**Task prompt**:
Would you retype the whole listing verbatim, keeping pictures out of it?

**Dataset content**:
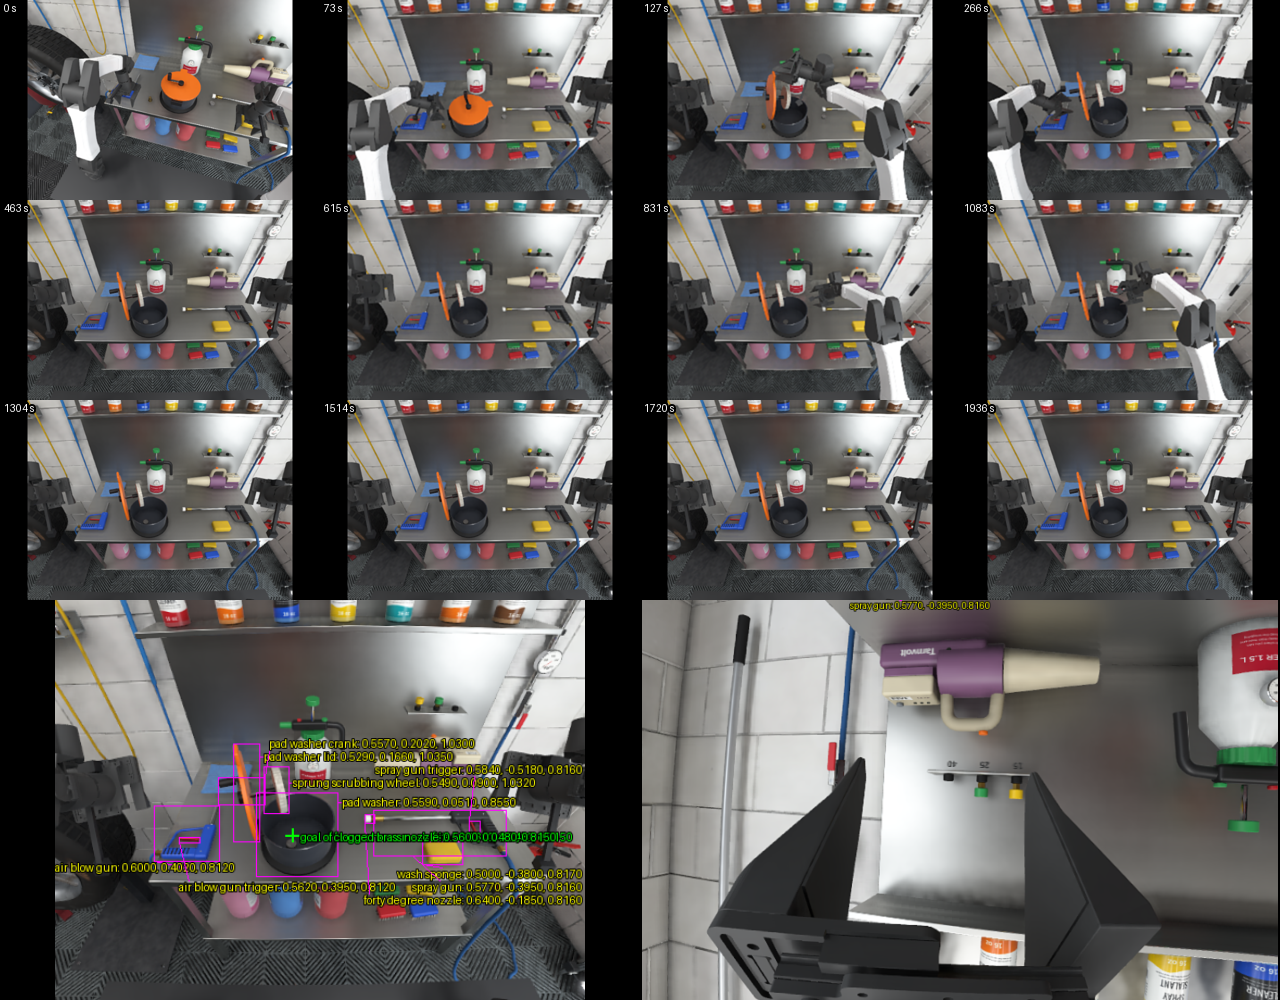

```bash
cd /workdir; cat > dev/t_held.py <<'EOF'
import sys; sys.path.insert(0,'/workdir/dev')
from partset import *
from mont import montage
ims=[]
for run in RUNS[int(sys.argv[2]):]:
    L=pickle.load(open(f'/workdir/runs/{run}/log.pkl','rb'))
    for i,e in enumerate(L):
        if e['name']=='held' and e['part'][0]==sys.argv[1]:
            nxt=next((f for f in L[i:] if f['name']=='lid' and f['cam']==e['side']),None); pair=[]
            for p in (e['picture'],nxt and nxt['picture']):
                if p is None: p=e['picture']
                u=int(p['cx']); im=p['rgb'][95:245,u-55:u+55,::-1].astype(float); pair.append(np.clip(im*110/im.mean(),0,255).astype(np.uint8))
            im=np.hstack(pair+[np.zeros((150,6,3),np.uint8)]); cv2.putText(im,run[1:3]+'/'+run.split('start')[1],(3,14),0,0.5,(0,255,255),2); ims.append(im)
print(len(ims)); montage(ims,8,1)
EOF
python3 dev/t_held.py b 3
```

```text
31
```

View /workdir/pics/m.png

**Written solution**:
```bash
cd /workdir; cat > dev/t_held.py <<'EOF'
import sys; sys.path.insert(0,'/workdir/dev')
from partset import *
from mont import montage
ims=[]
for run in RUNS[int(sys.argv[2]):]:
    L=pickle.load(open(f'/workdir/runs/{run}/log.pkl','rb'))
    for i,e in enumerate(L):
        if e['name']=='held' and e['part'][0]==sys.argv[1]:
            nxt=next((f for f in L[i:] if f['name']=='lid' and f['cam']==e['side']),None); pair=[]
            for p in (e['picture'],nxt and nxt['picture']):
                if p is None: p=e['picture']
                u=int(p['cx']); im=p['rgb'][95:245,u-55:u+55,::-1].astype(float); pair.append(np.clip(im*110/im.mean(),0,255).astype(np.uint8))
            im=np.hstack(pair+[np.zeros((150,6,3),np.uint8)]); cv2.putText(im,run[1:3]+'/'+run.split('start')[1],(3,14),0,0.5,(0,255,255),2); ims.append(im)
print(len(ims)); montage(ims,8,1)
EOF
python3 dev/t_held.py b 3
```

```text
31
```

View /workdir/pics/m.png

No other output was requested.